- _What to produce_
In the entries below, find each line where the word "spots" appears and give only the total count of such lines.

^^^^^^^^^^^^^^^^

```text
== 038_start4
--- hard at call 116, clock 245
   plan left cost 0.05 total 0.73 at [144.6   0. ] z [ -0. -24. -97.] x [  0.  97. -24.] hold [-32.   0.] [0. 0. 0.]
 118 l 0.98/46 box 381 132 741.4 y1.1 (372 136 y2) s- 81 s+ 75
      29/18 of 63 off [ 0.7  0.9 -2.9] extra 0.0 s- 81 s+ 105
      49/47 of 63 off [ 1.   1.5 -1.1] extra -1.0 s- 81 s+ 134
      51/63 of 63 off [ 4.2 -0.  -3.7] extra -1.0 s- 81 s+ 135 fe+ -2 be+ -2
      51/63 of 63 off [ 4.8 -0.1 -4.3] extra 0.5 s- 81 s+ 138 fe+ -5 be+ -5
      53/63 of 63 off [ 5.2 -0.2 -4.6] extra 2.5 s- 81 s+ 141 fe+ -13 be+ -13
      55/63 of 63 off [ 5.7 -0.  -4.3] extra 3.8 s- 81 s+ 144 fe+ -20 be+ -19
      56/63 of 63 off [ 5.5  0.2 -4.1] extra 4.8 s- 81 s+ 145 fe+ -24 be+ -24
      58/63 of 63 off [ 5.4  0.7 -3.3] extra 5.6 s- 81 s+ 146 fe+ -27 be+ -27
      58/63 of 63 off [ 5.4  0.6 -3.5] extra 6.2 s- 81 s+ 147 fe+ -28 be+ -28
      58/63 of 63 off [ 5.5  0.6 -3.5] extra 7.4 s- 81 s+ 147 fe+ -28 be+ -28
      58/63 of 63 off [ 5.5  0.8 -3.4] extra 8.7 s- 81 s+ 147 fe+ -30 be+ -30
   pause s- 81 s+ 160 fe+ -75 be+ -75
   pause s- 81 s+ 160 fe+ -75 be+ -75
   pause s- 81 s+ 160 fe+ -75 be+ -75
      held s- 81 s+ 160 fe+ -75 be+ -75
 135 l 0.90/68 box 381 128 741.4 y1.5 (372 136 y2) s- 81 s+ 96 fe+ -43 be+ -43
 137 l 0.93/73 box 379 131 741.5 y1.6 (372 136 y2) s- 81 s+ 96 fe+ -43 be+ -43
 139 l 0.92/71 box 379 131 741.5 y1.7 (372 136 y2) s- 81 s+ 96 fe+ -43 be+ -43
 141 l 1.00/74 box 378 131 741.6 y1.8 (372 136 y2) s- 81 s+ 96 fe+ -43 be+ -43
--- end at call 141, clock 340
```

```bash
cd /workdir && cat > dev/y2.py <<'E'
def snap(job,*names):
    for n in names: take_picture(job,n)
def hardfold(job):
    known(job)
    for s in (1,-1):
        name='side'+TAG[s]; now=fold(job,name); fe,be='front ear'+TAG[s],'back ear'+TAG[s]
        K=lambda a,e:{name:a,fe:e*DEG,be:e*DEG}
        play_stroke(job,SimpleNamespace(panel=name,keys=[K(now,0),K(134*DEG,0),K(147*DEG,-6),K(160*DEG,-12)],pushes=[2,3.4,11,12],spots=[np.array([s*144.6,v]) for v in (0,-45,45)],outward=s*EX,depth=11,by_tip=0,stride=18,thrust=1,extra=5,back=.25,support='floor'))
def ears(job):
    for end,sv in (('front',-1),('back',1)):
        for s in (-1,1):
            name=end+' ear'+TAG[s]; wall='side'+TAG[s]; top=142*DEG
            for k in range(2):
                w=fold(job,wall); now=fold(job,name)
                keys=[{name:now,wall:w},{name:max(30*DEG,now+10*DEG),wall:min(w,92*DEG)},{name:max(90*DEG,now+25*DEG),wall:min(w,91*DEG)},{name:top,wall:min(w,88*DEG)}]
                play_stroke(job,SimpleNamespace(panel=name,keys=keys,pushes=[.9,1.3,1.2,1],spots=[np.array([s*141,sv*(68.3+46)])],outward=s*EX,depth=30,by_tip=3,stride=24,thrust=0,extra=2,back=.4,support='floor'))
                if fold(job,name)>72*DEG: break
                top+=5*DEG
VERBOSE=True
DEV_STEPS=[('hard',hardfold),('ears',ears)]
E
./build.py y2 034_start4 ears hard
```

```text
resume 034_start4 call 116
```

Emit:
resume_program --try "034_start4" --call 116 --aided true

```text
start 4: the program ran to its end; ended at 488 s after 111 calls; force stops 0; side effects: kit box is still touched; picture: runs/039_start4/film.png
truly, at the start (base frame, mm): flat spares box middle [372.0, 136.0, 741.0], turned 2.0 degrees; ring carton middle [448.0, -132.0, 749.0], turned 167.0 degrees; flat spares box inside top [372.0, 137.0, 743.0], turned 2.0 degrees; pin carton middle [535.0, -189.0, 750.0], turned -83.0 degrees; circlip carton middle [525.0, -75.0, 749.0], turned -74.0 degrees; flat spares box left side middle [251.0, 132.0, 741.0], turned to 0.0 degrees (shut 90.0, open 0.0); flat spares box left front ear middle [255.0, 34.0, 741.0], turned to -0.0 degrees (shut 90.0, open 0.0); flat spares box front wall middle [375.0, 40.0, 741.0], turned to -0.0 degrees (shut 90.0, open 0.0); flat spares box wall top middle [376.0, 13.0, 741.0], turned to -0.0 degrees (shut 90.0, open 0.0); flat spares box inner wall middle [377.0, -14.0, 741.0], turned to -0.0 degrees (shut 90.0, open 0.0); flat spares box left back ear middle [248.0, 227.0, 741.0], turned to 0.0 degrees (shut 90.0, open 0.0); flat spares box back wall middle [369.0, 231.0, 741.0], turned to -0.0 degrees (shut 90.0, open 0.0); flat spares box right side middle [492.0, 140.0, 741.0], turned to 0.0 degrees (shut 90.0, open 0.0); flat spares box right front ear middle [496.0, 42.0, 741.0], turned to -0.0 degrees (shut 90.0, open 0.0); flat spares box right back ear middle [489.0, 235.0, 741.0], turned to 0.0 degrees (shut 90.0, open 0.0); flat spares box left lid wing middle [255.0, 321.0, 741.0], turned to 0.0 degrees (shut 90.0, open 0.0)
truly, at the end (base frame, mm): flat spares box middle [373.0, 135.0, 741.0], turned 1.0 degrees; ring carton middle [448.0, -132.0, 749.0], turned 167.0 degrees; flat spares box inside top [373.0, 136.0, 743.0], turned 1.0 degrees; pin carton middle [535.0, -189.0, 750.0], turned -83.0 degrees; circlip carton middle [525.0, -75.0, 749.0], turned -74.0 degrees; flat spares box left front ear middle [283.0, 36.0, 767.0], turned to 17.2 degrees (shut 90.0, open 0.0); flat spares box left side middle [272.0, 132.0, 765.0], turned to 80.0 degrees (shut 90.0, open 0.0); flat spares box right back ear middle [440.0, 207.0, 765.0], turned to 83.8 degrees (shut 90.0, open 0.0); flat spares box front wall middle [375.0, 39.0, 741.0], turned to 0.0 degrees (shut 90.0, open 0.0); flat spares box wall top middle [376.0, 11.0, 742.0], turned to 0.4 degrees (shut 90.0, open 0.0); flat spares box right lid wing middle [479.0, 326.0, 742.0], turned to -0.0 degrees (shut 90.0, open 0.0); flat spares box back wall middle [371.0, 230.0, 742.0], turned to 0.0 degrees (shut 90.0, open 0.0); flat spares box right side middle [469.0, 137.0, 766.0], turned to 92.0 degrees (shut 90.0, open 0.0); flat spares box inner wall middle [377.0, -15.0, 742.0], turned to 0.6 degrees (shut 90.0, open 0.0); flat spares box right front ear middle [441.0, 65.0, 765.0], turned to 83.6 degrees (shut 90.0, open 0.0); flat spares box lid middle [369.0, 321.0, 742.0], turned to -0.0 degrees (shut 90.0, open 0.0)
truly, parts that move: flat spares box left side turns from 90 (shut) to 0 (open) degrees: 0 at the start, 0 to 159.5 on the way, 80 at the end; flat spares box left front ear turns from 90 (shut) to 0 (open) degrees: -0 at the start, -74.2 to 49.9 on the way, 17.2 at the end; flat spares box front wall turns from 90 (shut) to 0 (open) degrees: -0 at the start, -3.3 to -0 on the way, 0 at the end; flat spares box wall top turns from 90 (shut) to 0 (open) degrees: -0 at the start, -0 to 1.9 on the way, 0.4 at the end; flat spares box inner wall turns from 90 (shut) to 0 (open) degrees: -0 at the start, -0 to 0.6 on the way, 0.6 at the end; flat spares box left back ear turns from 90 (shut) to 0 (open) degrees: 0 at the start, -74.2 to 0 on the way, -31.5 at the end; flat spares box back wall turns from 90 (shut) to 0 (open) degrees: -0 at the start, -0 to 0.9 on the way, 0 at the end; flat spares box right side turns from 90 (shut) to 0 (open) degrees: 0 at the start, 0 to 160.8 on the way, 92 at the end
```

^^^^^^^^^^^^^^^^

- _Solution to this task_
2